The mean values of unloading forces in different groups. PI = Prestretched and incubated, PD = Prestretched in dry condition, NPI = Nonprestretched and incubated, NPD = Nonprestretched in dry condition (the mean values of unloading forces are presented in gf.), T0 = Tested on day 1, T1 = Tested on day 22, T2 = Tested on day 45.

DISCUSSION

In this study, we evaluated the effects of aging and preactivation on the forces produced by Ni-Ti closed coils. We measured the forces in the days 0, 22 and 45, while two groups were kept in room temperature and two groups were incubated in 37°C. We found that the mean forces produced by the coils, in all time periods, were slightly higher than the target force stated by the manufacturer. Vidoni et al.,[1] Bezrouk et al.[4] and Maganzini et al.[6] also reported that the mean forces produced by Ni-Ti coils were higher than the target force of the manufacturer. This difference could be due to different method of measurement between these studies and the manufacturer. In this study and the studies mentioned, the force measurements were performed by the highly accurate universal testing machine.

The results of this study showed that the forces produced by coils in room temperature had no significant difference with the forces produced by coils kept in the incubator, which means that prolonged moisture and heat did not affect the forces produced by Ni-Ti closed coils. Vidoni et al.[1] and Wichelhaus et al.[3] showed that the presence of moisture and heat doesn’t affect the forces produced by Ni-Ti coils. On the other hand, Tripolt et al.[7] stated that heat increases the forces produced by Ni-Ti coils, but in the oral environment the magnitude of this force change is not significant. Bourke et al.[8] showed that Ni-Ti closed coils could maintain their force levels during oral environment changes. It seems that in normal conditions, phase change does not occur in Ni-Ti alloys present in the oral cavity. Wichelhaus et al.[3] have reported that some manufacturers preactivate the Ni-Ti coils, which results in a longer plateau in the stress-strain charts of the coils. Our study showed that preactivation doesn’t affect the forces produced by Ni-Ti closed coil in either dry or incubated environments. Regarding the change in forces produced by Ni-Ti closed coils, our study showed that the incubated coil (either preactivated or nonpreactivated) forces decreased over time, but the coils kept in room temperature (preactivated or nonpreactivated) showed increased forces over time. However, none of these changes were statistically significant.
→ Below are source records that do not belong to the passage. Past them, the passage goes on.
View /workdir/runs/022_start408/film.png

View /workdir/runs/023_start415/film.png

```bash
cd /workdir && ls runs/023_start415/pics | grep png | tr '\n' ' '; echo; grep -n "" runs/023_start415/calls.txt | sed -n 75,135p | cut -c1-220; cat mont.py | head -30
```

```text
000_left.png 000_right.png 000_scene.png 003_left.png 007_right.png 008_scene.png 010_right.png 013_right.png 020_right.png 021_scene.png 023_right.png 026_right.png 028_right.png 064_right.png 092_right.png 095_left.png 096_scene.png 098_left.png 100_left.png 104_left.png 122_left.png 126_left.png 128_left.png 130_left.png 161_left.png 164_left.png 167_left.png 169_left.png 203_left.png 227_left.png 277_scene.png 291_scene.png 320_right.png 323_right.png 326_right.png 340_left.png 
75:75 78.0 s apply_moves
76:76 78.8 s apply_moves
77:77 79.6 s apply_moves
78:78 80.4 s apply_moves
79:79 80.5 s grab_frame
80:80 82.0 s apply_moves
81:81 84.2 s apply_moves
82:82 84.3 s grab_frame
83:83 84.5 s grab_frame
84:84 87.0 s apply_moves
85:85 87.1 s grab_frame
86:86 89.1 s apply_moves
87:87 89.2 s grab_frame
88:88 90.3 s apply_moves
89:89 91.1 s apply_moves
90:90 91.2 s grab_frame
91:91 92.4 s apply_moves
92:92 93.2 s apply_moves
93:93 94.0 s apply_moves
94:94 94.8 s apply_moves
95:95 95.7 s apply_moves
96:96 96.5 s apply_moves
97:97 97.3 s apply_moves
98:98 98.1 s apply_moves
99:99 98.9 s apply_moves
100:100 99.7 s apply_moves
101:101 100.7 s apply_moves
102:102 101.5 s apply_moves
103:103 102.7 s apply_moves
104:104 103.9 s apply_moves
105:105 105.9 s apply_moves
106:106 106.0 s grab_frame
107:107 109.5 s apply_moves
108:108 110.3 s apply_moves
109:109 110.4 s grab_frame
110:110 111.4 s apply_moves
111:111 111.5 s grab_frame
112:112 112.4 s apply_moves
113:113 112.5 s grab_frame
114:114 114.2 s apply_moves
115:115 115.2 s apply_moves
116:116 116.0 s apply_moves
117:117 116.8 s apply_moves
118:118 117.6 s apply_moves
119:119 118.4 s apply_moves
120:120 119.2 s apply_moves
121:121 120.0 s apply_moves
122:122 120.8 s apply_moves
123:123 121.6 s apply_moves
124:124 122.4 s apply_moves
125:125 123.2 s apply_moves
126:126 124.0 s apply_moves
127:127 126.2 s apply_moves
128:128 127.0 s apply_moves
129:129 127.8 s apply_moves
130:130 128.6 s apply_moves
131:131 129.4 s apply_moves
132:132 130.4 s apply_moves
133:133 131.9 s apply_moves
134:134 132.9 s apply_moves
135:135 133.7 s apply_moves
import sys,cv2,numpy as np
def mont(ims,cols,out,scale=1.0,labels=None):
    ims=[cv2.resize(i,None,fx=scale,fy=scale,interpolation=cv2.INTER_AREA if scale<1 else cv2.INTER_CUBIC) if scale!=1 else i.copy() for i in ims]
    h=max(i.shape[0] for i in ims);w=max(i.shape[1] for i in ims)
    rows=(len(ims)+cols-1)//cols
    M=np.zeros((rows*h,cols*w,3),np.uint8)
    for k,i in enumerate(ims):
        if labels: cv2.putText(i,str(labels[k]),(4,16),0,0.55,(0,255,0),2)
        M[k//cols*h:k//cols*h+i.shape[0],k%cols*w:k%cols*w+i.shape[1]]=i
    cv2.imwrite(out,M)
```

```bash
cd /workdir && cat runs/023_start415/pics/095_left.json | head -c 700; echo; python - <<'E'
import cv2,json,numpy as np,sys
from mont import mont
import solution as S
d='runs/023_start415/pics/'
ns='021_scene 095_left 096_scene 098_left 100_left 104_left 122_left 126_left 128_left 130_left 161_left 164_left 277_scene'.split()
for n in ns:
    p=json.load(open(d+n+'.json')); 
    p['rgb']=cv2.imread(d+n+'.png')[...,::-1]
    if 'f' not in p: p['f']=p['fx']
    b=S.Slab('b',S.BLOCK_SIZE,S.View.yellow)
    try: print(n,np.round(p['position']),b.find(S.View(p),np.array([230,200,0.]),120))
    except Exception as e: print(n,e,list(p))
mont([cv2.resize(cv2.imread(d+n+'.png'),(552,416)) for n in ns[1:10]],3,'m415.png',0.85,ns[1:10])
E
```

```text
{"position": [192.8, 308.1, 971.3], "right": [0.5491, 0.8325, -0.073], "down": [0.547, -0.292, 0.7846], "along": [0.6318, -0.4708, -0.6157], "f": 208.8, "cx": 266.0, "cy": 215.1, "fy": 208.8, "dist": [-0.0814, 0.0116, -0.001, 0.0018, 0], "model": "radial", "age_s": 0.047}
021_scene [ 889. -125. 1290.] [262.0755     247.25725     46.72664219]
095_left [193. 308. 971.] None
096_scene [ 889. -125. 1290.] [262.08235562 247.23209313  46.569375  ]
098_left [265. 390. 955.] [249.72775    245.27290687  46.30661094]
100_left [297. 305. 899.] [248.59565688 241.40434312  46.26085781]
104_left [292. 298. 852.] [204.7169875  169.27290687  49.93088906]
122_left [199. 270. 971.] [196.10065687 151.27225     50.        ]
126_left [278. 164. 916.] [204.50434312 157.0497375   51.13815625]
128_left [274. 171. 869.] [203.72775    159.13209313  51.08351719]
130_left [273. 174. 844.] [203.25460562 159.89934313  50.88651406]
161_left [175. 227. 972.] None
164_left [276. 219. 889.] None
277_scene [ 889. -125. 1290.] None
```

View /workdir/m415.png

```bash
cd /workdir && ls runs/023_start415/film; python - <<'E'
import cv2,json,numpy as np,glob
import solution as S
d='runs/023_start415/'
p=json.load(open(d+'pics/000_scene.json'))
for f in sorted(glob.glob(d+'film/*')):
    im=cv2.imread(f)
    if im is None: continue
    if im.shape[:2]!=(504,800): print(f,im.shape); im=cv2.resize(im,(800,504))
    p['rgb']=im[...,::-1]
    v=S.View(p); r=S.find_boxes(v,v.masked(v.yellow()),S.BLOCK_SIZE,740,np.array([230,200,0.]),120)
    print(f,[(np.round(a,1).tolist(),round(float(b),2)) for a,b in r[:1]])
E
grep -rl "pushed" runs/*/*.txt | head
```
Nattrass et al.[11] have reported an increase in forces produced by Ni-Ti coils over time whilst, Angolkar et al.[12] showed a decrease in Ni-Ti coil forces over time. Vidoni et al.[1] reported that nitinol coils had no significant force change overtime (after 45 days) but Ni-Ti coils had a slight force decrease after 45 days which was statistically significant but didn’t have clinical significance.

In the studies of Nattrass et al.[11] and Angolkar et al.[12] thermocycling was not performed, which could explain the different results. In Vidoni et al.[1] study, the coils were stretched 50% of their initial length, whilst in our study, the coils were stretched 30% and a different brand of coil was used in their study, which could be the cause of different results.

CONCLUSION

Aging process does not affect the forces produced by Ni-Ti closed coil spring.

Preactivation has no statistically significant effect on the forces generated by Ni-Ti closed coils.